Created in 2014, Kastner’s “Inventory of Dreams” is made with oil paints and stands to be 60″ by 84″. This artwork has traveled across Canada in an exhibition entitled “The Wasteland“. The exhibition as a whole is gaining attention, and for good reason.
In particular, this stunning painting depicts a vacated premises, along with the combination of architectural configurations and the excess accumulation of stuff. The idea of time and space is discussed along with “the volume and speed of things made, shipped, gathered, and discarded”. “The artist is suggesting that we imagine what it might be like to visit these places and to leave without the satisfaction of ever having a meaningful encounter with the inhabitants, as they are hidden away behind their discarded belongings”.

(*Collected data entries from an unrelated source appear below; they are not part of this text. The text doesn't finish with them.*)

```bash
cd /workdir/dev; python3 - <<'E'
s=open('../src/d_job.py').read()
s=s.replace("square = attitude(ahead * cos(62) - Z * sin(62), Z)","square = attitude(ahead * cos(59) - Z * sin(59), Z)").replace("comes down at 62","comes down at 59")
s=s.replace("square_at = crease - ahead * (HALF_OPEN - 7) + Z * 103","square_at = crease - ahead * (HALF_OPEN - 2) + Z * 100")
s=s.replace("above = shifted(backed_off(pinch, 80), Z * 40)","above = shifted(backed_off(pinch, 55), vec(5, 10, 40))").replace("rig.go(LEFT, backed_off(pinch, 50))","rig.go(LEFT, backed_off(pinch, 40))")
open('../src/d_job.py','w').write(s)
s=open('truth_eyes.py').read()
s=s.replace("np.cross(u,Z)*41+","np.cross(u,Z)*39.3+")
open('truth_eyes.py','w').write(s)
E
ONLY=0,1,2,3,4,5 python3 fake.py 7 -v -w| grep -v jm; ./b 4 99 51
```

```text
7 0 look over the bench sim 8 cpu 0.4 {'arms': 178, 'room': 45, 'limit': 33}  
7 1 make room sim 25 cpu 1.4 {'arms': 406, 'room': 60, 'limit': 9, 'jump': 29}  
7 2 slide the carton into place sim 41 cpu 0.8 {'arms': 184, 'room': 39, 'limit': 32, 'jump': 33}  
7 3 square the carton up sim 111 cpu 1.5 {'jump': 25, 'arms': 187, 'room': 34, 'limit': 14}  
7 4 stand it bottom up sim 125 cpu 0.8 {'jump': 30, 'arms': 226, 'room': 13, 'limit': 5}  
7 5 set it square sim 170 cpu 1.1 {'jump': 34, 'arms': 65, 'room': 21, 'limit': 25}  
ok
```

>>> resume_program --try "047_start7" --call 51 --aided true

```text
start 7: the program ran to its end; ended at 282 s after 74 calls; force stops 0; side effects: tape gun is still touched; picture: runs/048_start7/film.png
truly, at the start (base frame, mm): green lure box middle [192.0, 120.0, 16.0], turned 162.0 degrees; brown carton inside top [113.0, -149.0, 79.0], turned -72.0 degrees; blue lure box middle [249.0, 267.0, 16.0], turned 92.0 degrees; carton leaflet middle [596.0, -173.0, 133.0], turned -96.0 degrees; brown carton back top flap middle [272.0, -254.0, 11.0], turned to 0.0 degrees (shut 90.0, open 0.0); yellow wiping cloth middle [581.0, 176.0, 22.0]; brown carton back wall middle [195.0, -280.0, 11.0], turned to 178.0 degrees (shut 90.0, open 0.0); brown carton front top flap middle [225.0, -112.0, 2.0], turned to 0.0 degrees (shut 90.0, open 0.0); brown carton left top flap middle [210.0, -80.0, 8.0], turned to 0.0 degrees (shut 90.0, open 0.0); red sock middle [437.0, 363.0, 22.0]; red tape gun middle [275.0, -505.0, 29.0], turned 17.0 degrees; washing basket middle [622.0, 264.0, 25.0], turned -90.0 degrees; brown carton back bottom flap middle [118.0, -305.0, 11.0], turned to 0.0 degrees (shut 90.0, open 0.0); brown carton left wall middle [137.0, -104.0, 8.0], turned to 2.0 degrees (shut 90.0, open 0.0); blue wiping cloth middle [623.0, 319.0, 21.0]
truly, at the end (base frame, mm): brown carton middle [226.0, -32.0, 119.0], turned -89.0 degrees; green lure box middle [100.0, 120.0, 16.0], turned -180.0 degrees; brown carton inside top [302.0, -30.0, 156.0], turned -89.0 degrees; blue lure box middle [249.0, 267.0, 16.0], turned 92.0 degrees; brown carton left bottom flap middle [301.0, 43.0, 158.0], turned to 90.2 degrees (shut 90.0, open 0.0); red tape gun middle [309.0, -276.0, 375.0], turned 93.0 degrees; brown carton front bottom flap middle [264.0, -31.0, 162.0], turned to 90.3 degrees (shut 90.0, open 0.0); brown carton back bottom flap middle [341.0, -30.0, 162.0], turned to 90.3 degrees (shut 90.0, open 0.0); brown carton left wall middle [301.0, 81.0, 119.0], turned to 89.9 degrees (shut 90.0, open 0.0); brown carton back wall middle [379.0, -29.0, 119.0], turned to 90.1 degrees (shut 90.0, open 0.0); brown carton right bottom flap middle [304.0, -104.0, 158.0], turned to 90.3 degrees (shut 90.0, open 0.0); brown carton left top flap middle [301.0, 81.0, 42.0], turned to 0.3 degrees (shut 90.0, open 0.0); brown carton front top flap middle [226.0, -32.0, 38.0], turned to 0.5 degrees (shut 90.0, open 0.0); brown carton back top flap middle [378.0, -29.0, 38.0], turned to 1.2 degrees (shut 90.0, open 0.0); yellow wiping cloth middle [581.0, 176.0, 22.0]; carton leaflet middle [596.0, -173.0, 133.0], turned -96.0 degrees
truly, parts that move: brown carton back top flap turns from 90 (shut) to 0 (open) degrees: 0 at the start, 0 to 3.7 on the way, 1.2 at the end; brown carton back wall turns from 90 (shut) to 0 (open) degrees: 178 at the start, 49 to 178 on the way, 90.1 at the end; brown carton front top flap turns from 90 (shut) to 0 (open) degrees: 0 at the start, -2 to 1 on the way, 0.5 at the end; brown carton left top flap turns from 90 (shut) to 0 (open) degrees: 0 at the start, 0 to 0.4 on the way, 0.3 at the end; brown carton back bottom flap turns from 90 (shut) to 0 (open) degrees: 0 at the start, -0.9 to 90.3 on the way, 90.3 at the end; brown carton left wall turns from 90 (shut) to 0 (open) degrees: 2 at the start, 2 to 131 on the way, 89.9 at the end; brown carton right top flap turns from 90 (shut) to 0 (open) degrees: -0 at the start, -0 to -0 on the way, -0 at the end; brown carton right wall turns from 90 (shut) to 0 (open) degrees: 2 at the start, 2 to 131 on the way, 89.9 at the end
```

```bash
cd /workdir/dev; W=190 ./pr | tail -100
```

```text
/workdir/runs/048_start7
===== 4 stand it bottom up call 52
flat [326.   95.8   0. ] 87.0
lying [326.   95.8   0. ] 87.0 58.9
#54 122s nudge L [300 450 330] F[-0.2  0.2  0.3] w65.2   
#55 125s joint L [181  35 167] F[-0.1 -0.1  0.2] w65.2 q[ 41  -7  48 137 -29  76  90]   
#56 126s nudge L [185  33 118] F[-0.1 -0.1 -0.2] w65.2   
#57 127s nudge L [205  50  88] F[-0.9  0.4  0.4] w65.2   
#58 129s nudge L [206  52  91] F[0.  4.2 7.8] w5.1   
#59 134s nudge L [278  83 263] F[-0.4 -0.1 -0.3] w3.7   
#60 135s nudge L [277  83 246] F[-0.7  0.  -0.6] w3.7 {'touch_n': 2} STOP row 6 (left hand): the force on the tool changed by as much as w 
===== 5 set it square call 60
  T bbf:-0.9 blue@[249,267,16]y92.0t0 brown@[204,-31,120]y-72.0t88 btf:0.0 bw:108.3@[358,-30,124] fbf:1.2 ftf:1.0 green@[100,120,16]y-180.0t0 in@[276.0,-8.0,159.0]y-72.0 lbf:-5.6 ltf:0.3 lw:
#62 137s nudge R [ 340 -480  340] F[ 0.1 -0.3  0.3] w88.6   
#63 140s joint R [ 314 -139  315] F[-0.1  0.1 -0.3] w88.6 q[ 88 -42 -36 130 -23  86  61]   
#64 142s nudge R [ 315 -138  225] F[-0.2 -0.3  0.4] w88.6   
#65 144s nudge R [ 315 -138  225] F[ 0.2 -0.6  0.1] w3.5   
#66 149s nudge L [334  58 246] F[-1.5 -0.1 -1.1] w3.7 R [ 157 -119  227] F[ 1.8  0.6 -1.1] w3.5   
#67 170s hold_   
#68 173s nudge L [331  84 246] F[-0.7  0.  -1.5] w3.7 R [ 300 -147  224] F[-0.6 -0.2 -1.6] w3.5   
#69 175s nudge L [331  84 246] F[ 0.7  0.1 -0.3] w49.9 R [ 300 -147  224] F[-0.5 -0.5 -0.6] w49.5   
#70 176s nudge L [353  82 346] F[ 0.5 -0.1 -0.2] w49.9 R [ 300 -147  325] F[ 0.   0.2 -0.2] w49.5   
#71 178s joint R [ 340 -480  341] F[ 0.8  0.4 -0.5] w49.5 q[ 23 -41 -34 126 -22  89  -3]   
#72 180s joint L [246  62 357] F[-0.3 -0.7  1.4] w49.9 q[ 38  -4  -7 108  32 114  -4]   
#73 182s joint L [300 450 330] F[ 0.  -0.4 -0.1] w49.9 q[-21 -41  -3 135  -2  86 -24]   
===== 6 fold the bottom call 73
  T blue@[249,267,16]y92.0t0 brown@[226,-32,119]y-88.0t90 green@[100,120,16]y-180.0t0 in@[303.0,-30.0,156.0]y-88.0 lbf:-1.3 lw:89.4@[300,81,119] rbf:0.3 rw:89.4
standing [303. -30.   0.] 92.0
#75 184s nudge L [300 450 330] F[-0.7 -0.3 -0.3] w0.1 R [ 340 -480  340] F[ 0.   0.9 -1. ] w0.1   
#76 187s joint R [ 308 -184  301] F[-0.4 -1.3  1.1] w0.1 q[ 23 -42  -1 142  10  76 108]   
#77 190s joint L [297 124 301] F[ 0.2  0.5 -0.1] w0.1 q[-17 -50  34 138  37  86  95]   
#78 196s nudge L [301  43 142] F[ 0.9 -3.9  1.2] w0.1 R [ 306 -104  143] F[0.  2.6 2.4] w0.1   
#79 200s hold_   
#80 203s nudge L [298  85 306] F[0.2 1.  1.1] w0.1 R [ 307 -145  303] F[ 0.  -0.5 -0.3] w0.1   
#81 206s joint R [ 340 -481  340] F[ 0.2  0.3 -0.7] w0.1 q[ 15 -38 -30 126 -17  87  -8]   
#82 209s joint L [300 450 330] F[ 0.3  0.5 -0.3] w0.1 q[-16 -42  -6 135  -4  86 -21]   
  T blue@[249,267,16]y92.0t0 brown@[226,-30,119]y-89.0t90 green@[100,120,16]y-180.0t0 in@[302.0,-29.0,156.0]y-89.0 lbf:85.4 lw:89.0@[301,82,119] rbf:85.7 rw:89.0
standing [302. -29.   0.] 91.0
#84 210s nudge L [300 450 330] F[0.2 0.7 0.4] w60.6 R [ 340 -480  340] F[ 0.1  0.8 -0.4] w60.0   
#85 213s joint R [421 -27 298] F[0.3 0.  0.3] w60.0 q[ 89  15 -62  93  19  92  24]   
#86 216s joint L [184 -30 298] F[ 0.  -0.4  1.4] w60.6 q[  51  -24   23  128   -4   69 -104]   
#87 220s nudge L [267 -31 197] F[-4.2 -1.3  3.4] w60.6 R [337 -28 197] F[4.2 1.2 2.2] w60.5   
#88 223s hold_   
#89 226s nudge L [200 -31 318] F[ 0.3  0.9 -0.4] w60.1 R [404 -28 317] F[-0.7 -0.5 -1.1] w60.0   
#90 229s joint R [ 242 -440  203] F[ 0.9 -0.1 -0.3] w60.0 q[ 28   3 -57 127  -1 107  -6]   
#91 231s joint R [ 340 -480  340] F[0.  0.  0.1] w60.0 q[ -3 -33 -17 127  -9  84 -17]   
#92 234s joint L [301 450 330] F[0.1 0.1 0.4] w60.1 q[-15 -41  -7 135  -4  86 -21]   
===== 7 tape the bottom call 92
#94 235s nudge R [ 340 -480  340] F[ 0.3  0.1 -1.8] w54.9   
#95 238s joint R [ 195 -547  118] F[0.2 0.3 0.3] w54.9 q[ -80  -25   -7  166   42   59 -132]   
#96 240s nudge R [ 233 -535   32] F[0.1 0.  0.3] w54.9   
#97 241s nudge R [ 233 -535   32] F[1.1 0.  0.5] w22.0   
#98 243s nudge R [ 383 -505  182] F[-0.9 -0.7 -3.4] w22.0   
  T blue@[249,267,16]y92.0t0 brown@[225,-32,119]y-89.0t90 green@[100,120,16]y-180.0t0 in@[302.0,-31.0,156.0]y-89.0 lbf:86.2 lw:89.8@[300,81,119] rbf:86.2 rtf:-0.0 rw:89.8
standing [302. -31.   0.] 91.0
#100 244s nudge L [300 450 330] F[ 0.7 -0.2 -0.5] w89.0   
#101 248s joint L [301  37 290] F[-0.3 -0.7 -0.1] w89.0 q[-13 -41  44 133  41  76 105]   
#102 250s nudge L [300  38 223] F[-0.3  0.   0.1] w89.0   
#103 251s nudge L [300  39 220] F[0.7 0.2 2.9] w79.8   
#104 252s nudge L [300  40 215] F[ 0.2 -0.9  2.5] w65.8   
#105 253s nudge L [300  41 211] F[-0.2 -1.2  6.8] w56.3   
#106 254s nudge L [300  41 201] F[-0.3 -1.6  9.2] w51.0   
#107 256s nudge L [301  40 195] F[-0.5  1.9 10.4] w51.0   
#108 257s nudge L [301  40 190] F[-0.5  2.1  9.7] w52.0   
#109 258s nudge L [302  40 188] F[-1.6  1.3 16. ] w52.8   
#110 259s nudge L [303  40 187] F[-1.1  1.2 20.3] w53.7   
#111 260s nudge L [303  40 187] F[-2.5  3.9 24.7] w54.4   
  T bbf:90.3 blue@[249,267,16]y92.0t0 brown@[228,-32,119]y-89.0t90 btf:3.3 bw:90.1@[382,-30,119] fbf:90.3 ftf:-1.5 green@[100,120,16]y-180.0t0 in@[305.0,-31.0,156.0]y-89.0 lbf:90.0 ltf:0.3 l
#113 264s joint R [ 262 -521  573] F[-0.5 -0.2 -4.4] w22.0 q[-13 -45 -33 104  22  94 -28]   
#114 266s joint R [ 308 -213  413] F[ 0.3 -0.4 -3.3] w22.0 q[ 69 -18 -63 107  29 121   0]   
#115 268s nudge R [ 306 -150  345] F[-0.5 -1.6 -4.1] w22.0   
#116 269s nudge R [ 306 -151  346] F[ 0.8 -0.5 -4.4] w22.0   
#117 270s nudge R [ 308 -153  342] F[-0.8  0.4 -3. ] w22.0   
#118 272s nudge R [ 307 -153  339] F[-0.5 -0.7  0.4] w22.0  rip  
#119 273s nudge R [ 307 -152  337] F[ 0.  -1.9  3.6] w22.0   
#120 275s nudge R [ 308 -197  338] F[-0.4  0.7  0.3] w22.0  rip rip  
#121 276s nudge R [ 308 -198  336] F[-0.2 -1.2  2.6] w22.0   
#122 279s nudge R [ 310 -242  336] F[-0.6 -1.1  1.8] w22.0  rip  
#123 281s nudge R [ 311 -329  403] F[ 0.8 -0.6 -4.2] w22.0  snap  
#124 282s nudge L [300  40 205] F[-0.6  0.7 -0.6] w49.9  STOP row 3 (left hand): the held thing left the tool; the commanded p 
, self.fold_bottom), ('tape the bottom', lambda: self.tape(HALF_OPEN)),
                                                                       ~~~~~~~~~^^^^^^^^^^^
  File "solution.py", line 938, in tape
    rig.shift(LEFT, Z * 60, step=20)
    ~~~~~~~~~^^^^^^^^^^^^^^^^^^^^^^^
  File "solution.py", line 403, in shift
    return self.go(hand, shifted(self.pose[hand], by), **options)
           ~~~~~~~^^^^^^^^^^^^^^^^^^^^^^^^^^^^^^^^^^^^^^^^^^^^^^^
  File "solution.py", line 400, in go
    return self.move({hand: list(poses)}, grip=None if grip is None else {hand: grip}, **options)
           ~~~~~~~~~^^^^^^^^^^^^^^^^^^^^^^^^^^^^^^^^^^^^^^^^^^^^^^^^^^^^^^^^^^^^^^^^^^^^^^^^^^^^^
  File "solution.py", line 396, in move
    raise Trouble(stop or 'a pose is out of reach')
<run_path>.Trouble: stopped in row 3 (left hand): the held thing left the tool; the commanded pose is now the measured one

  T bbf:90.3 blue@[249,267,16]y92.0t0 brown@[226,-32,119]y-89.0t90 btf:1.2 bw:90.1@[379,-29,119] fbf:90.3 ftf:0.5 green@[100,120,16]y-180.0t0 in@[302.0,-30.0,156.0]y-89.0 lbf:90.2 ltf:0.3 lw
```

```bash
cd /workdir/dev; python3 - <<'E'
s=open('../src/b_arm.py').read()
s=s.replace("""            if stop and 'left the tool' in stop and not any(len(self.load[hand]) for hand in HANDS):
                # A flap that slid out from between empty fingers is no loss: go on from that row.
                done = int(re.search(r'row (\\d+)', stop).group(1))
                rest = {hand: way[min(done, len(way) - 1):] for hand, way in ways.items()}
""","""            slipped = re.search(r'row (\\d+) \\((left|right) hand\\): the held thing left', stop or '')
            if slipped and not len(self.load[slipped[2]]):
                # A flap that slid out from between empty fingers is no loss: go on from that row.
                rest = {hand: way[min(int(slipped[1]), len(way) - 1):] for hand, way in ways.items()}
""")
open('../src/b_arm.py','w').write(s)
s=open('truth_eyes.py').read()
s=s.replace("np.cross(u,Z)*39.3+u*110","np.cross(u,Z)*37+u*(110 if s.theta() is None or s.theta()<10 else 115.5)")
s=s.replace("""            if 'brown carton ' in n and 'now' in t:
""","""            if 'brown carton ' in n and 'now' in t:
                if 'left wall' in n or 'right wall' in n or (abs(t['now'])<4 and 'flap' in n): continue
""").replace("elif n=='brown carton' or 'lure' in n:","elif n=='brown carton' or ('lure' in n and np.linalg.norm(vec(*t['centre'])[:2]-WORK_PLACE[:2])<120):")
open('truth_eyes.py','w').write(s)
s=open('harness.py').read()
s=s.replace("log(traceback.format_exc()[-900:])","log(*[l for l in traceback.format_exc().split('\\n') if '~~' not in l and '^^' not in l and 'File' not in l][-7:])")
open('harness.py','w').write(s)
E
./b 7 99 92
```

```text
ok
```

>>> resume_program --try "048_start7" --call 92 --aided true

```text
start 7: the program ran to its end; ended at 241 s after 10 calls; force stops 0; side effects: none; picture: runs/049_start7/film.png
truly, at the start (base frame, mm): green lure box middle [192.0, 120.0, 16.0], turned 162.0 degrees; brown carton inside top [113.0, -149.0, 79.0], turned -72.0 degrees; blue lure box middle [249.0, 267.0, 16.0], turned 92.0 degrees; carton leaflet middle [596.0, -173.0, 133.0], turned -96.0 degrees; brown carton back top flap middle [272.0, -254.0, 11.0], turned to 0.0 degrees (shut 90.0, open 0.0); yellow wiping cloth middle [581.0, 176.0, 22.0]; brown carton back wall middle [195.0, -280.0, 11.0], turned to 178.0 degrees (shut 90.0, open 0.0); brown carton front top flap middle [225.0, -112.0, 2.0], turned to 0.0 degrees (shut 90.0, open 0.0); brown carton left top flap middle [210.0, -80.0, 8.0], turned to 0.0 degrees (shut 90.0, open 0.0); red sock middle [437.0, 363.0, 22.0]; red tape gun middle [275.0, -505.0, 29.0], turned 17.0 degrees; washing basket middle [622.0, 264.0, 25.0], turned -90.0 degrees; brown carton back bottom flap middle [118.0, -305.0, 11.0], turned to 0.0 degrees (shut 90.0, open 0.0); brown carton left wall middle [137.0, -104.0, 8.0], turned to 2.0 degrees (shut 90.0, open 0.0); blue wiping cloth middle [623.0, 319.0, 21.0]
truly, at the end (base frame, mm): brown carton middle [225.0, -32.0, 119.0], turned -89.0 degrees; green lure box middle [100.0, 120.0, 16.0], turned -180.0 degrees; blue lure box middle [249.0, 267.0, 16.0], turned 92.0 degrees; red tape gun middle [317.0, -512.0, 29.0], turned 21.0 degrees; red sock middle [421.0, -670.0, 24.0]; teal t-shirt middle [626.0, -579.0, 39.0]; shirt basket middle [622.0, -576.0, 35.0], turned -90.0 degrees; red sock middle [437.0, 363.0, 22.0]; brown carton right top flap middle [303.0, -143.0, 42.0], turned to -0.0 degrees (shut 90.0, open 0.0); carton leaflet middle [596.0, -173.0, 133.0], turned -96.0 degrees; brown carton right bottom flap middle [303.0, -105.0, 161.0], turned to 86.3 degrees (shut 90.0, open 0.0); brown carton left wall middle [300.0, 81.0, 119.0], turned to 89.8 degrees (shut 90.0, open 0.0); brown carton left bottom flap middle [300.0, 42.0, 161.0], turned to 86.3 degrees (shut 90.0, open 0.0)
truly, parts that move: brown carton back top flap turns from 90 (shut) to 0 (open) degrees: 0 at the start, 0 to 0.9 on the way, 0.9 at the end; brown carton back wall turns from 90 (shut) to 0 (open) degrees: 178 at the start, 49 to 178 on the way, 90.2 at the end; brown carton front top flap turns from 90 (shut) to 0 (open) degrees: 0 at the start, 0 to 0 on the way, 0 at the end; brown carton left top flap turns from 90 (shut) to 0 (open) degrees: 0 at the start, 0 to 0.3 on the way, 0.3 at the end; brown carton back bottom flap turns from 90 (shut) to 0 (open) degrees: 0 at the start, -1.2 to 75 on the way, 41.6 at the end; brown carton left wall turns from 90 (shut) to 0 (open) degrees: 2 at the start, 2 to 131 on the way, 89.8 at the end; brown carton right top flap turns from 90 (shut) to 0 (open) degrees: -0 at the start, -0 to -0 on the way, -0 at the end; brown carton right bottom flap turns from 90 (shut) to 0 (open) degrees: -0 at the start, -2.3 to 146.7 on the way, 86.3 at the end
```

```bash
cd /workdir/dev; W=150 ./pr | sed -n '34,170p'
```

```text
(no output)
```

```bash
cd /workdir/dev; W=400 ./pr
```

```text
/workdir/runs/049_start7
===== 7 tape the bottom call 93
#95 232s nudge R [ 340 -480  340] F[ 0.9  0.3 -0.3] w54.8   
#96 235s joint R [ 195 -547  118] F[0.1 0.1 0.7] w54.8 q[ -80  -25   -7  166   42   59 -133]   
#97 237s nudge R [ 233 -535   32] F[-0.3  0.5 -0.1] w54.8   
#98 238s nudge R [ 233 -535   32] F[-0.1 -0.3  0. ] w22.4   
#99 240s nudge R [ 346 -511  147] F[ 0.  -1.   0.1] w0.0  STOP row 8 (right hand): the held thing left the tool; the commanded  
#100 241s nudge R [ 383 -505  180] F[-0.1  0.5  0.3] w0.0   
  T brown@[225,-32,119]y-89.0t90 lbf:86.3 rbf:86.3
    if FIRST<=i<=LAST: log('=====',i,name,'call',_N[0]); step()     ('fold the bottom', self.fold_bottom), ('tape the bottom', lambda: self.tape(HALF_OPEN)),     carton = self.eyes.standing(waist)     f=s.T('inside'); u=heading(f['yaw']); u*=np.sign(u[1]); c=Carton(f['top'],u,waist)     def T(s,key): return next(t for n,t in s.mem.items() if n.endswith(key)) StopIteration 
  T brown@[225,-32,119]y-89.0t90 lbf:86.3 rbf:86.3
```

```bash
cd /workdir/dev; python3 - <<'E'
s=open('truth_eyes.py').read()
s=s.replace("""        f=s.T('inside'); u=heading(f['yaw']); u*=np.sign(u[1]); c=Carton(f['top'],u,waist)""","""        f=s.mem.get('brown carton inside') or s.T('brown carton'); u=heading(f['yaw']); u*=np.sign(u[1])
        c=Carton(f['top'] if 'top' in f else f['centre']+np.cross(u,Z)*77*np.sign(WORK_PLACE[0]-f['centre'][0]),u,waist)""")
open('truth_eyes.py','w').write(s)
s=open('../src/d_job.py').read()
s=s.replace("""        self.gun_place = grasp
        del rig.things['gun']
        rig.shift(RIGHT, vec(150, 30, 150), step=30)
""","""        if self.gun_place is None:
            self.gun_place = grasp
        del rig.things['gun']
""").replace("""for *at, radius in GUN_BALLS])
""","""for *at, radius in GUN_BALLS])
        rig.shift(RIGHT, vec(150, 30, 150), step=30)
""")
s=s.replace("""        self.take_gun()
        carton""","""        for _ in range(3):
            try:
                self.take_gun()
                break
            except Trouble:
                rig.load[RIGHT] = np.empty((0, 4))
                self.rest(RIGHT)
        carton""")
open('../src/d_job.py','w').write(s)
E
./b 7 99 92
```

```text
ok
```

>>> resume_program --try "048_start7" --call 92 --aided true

As Andrea says, “At the heart of my work is the concept that our trash is akin to our unconscious mind. When we throw away our rubbish at the end of the week, we seal it into a black bag in an act of forgetting, wishing to never see it again. The very idea of someone else glimpsing the contents of our garbage seems incredibly intimate or invasive. My paintings are something of an act of acknowledgement toward this largely private and unexplored realm of our possessions. Even the landfills are teeming with our stuff, though we choose to disavow it. These mountains of things are a sort of accidental construction of our times, a shadow city built beside the one we live in. I wish to take a symbolic inventory of these things, to claim them as part of our lives.”
This famous artwork by post-impressionist Dutch painter, Vincent van Gogh is on display at the Museum of Modern Art in New York City. It was painted in June 1889 and is known as one of the most recognized paintings in the history of Western culture.
“The Starry Night” depicts Van Gogh’s view from the Saint-Paul-de-Mausole asylum near Saint-Remy-de-Provence during one his breakdowns. This little known fact took place in the winter of 1888, when Van Gogh checked himself into the institution. Art historians determined that Van Gogh intentionally left out the iron bars from this view. Of his inspiration, Van Gogh wrote in a letter to his brother, Theo, “This morning I saw the country from my window a long time before sunrise, with nothing but the morning star, which looked very big.” The morning star referenced in this letter was actually the planet Venus which was in alignment with Earth at this time period.
It has also been said by art historians that creative license was given in regards to the city below, and that from this view that the artist hard, the township of Saint-Remy would not have been visible. The disorder that is discussed in this piece is of course, psychological, and often this type of disorder goes misunderstood even in current times.